Кругом в ужасе бегали негры-гвардейцы из султанской стражи в поисках того, кого им было строго-настрого приказано стеречь под страхом смертной казни. Заметив Куасси-Ба, который прибежал из трюмов с носовой палубы и вбежал в каюту, Омар Мейяд направился туда же. Куасси-ба был самый старший по званию и самый видный из негров гвардейцев отосланных ему в плаванье. Что среди негров-гвардейдев замечался только один он способствовало два обстоятельства, Куасси-ба был на редкость мощного телосложения и большого роста, а так же то, что как и каждый представитель своего цвета кожи с добродушным веселым характером, если уж вызывал раздражение так вызывал абсолютно всем, даже тем что только могло быть. Омар Мейяд сильно подозревал Куасси-ба в том, что тот потихоньку подсмеивался над ним со своими подчиненными на своем родном языке. И еще у Омара Мейяда имелись старые счеты, еще по дворцу, насчитанные именно этим чувством раздраженности из-за легкого фривольного поведения гвардейца перед ним. Куасси-ба смог понравиться султану, но высокопоставленному чиновнику нет.
Когда Омар Мейяд вошел в каюту, негры перевернувшие до этого в ней вверх дном все, бросились в отчаянии на колени, и даже Варлад, последовал тому же примеру, но не Куасси-Ба, который растерянно стоял, не зная что делать, и это явственно выдавало в нем нежелание склониться. Это вызывающее несмерение и вызвало в сановнике возмутившуюся ярость:
Связать его! В посольский дворец! И там казнить! крикнул Омар Мейяд стражникам, стоявшим за ним.
Куасси-Ба взглянул ему в глаза, но уже не тени испуга не было в них, а только злоба, выразимая через блестящий выразительный взгляд. Он не ждал помощи от двух своих товарищей, которые в другой бы раз еще могли вступиться за него, но не сейчас, и ему захотелось самому постоять за себя, он готов был накинуться на Омара Мейяда, да был схвачен и потащен куда было приказано его доставить.

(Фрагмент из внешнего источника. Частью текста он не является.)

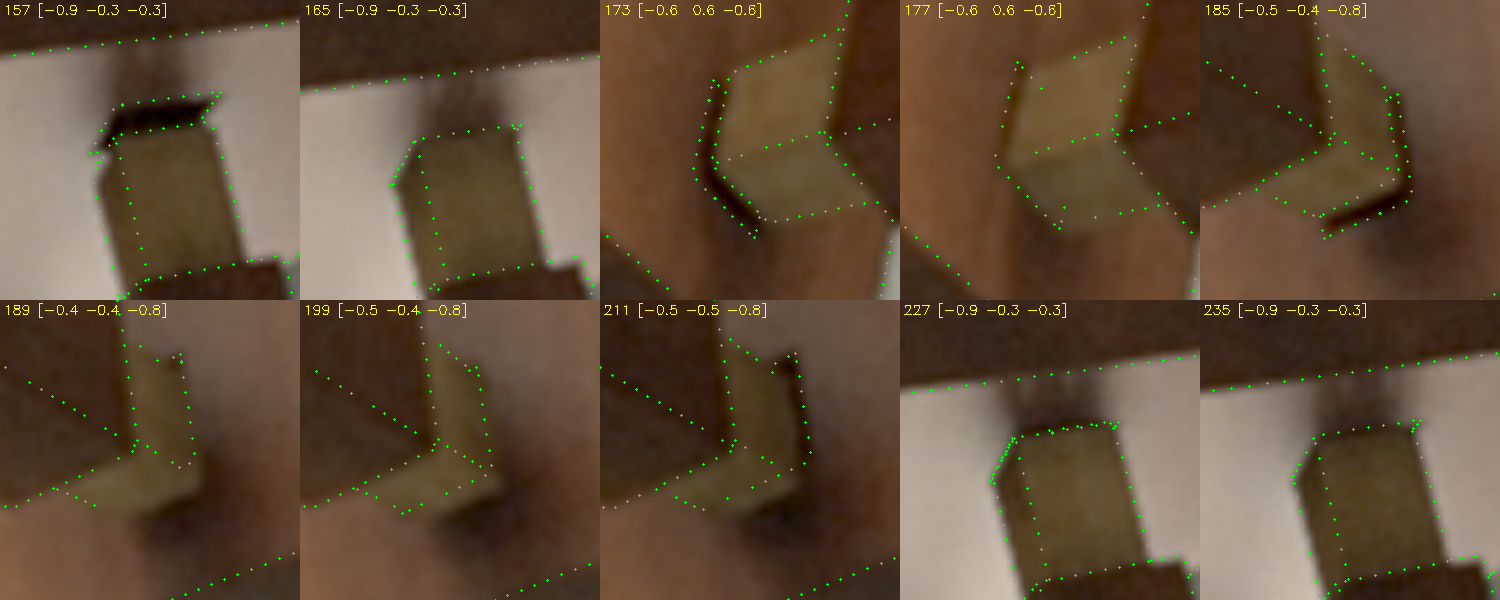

Получив хоть некоторое удовлетворение и набравшись от этого уверенности Омар Мейяд пошел к пленнице, которую должно быть занимала суматоха происходящая за стенами ее комнатки. Приставленная к ней служанка, тоже навряд ли могла что-нибудь понять, так как предпочитала не выходить за дверь, и он поспешил к ней что бы сделать сообщение и вообще завести разговор, от которого итальянка постоянно ускальзывала. Теперь же она пойдет, должна была сама его заводить.
У Омара Мейяда был особый подход к обращению с теми, кто так или иначе подпадал под зависимость, например с наложницами и перевозимыми султану женами, или вот как сейчас с пленницей. Это потому что ему самому нравилось снисходить до одного уровня с невольницей, особенно если это была женщина именно такая, какую являла из себя эта итальянская княжна. Очень интересная собой, она вполне могла прийтись ему приятельски Как это бывает приятно разговаривать с любой собеседницей. Этим Омар Мейяд раскрашивал свою скуку, которая обычно завладевала им в бездействии. Так же заводить хорошие отношения было не бесперспективно, потому что через женщину было так легко и убедительно действовать. А любая из них, даже на первый взгляд невзрачная, могла добиться такого положения, к которому лучше было относиться еще с большей почтительностью, чем к самому султану, хотя это когда как, но нравиться нужно было очень мало.